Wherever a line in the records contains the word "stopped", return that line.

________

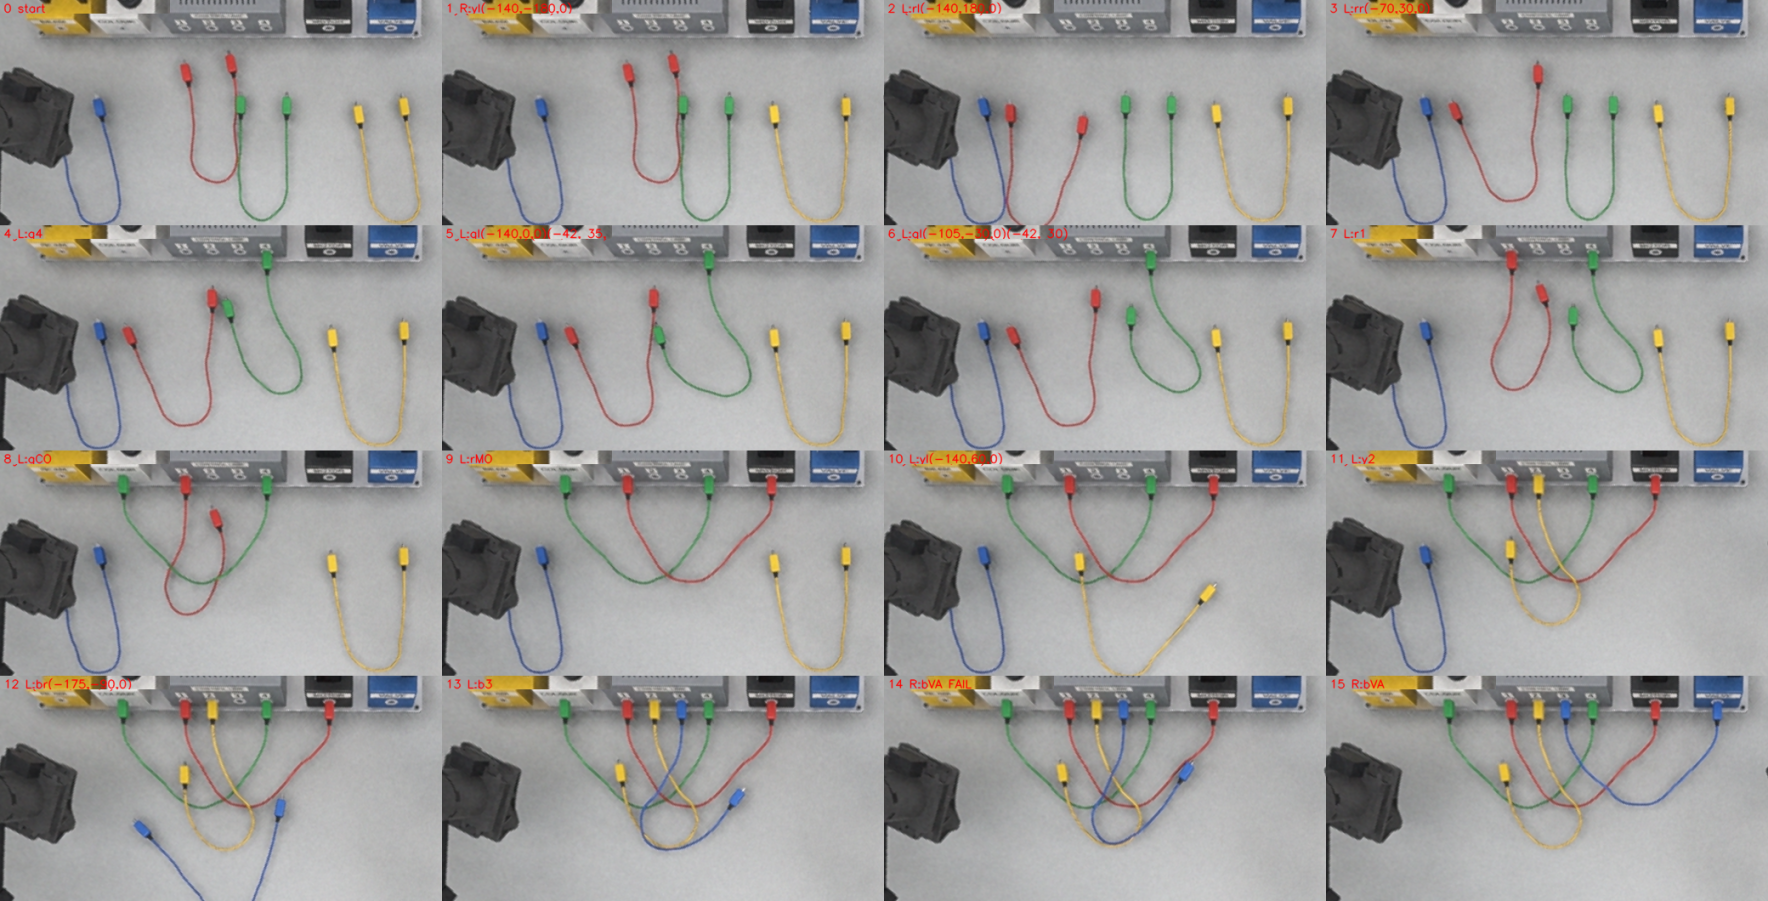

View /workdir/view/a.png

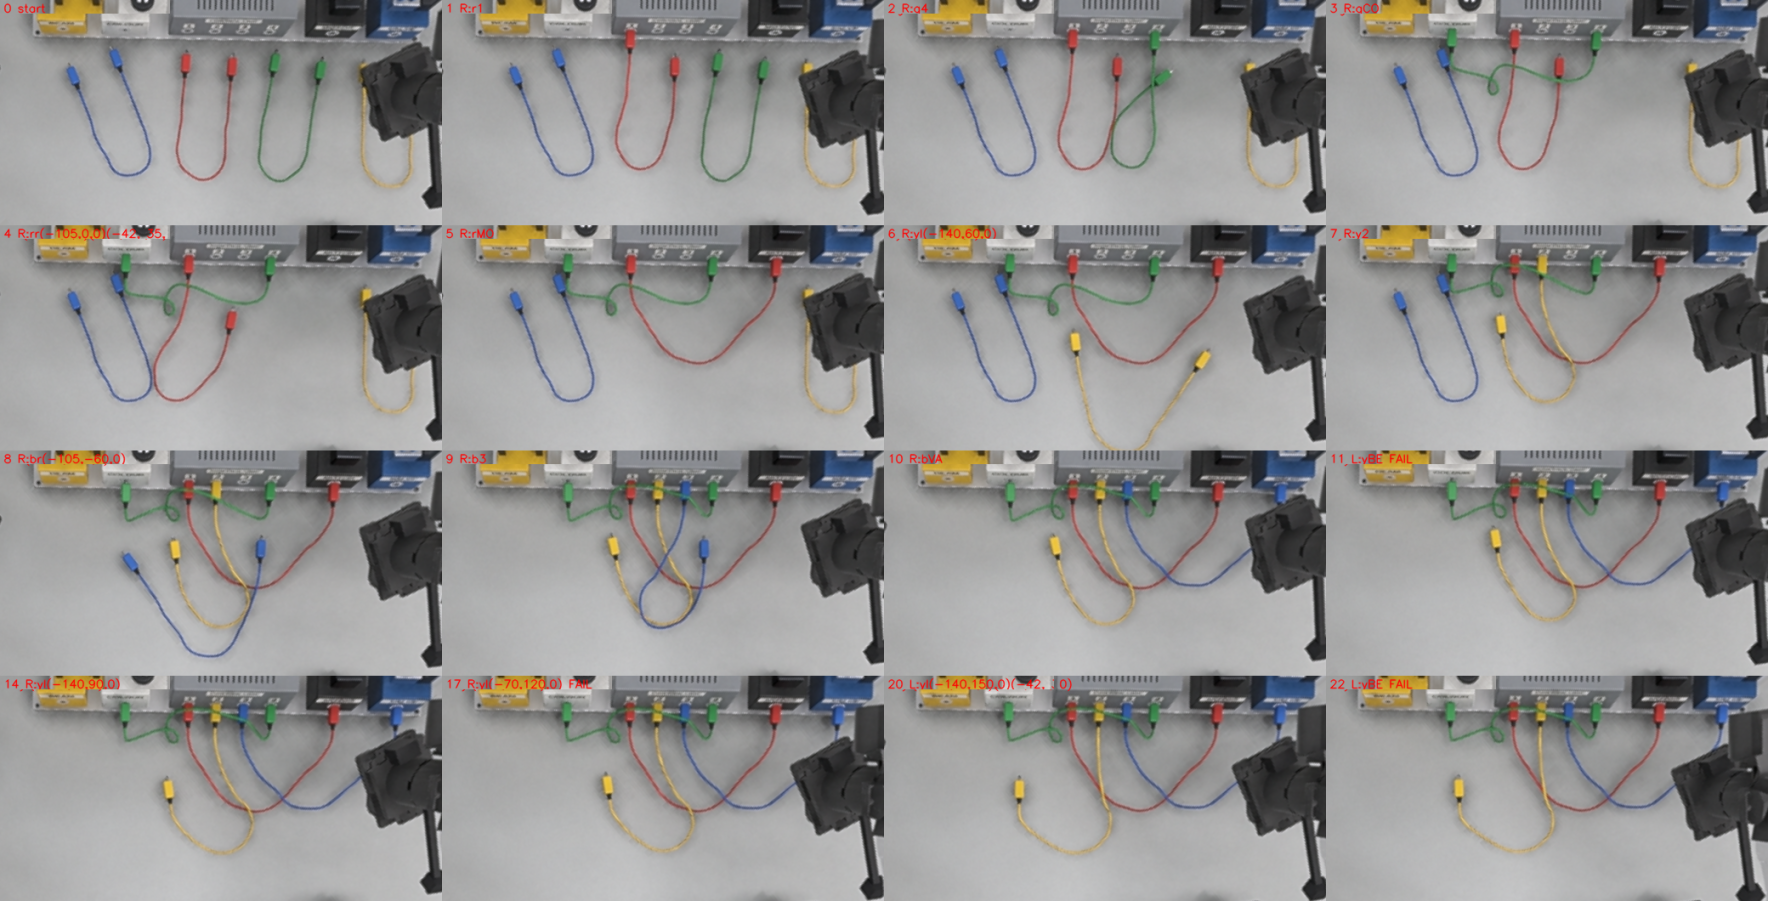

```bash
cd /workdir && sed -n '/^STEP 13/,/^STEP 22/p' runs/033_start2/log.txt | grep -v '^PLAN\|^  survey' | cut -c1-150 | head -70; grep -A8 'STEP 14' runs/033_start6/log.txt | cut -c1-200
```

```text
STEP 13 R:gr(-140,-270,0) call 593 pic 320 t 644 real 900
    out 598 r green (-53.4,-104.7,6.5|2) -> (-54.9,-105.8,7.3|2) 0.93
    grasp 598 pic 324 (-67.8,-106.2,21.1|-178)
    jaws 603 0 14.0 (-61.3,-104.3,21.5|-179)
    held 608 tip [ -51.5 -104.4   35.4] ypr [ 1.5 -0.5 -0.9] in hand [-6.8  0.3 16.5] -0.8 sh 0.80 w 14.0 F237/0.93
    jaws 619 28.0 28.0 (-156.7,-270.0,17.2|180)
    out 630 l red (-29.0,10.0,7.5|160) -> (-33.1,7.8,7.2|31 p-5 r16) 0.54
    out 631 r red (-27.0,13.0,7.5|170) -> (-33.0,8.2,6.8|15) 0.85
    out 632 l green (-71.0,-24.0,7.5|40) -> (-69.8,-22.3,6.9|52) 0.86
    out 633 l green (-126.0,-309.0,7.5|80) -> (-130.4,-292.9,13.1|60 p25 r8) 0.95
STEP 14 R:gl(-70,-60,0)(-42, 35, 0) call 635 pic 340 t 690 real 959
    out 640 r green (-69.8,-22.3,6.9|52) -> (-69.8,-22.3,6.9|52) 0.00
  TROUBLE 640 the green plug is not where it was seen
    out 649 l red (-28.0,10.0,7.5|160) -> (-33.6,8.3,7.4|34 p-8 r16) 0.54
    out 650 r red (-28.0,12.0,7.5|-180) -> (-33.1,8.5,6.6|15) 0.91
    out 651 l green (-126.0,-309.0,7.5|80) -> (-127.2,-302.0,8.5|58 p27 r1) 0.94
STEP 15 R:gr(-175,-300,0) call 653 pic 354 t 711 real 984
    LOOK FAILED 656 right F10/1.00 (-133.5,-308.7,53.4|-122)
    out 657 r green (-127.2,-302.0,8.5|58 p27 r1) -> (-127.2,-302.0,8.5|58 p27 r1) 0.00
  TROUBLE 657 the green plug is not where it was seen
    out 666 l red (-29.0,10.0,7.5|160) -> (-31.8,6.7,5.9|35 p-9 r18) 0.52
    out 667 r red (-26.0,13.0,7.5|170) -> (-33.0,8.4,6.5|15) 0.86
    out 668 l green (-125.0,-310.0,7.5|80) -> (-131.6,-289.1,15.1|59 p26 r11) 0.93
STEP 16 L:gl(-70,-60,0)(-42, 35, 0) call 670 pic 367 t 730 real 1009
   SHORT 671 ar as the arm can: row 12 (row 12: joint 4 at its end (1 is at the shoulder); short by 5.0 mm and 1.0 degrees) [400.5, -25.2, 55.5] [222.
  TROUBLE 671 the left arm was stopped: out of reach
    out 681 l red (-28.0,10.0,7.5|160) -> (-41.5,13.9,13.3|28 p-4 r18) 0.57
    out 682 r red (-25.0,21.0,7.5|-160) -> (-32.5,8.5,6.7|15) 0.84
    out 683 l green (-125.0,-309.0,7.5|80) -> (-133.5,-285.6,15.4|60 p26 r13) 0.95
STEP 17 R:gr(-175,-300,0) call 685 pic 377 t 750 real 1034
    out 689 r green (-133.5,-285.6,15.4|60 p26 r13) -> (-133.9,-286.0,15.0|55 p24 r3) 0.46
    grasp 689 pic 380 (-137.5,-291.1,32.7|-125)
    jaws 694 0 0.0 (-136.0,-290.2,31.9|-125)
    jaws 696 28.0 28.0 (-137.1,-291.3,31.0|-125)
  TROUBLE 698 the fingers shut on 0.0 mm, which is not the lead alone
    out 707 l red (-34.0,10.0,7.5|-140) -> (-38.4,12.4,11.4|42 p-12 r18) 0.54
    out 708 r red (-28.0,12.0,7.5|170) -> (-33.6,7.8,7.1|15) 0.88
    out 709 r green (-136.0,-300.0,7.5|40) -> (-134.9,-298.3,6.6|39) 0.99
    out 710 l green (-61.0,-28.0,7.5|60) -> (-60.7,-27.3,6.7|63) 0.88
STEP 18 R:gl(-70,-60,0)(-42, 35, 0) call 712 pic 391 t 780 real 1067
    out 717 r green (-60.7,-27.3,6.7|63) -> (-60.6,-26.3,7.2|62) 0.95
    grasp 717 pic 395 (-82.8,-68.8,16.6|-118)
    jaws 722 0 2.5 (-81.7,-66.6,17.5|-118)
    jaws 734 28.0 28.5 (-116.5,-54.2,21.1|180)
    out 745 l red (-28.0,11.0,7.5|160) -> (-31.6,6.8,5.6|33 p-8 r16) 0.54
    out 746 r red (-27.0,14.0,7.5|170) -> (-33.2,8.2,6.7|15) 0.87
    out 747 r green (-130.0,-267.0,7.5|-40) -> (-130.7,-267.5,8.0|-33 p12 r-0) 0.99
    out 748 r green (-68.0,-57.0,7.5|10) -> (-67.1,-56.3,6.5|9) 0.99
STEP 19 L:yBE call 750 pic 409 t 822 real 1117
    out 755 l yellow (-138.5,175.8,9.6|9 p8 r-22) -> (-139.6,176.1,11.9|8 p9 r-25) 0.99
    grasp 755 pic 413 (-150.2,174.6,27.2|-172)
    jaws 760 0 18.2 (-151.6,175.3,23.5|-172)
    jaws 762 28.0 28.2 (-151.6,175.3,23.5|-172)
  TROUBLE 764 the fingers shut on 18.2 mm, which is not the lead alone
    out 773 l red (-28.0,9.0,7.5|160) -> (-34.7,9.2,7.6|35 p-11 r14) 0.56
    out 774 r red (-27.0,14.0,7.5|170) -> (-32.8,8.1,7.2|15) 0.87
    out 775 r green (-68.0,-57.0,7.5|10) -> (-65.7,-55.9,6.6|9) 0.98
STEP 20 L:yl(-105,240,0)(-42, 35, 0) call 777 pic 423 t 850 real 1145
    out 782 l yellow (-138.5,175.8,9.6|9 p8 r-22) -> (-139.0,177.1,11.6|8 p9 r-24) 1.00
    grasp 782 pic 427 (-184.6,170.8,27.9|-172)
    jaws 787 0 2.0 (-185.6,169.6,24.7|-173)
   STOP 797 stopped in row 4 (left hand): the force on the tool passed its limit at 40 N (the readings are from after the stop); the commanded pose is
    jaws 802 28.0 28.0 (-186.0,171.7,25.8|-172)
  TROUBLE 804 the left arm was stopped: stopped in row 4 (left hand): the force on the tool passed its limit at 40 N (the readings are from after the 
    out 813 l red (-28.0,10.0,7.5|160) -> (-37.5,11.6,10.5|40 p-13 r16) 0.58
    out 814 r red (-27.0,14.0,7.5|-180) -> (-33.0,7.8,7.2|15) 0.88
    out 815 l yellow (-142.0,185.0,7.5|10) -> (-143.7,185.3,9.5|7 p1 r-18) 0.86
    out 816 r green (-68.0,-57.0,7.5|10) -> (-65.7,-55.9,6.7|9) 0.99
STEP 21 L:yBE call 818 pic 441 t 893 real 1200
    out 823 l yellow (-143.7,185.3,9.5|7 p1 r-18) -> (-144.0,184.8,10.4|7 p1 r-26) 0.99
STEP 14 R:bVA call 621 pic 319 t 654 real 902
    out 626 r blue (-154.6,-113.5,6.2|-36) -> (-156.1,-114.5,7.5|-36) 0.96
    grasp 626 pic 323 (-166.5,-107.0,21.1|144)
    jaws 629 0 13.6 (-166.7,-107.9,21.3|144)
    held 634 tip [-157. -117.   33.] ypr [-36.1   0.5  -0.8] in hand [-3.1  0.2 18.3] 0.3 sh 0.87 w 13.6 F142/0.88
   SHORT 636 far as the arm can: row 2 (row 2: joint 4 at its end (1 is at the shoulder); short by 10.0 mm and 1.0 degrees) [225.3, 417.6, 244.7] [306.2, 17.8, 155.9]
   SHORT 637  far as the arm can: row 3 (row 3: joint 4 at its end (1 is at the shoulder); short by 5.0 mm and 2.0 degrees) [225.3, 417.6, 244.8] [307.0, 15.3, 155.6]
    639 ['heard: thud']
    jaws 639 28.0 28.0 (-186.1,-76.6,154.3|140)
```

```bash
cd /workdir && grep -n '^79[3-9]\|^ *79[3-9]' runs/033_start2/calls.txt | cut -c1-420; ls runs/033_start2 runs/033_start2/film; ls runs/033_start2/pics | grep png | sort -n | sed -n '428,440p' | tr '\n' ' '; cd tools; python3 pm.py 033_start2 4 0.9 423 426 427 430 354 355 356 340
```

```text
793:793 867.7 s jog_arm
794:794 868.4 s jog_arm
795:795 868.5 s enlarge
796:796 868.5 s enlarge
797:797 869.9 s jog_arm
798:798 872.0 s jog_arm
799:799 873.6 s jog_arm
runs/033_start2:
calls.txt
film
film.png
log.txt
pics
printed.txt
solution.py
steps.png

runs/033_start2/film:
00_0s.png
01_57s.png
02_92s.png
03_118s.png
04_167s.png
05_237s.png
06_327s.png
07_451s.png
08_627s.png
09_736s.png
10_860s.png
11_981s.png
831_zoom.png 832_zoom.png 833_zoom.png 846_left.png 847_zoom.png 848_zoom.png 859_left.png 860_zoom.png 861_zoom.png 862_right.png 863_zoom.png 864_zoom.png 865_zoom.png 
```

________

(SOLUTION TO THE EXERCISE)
  TROUBLE 671 the left arm was stopped: out of reach
   STOP 797 stopped in row 4 (left hand): the force on the tool passed its limit at 40 N (the readings are from after the stop); the commanded pose is
  TROUBLE 804 the left arm was stopped: stopped in row 4 (left hand): the force on the tool passed its limit at 40 N (the readings are from after the 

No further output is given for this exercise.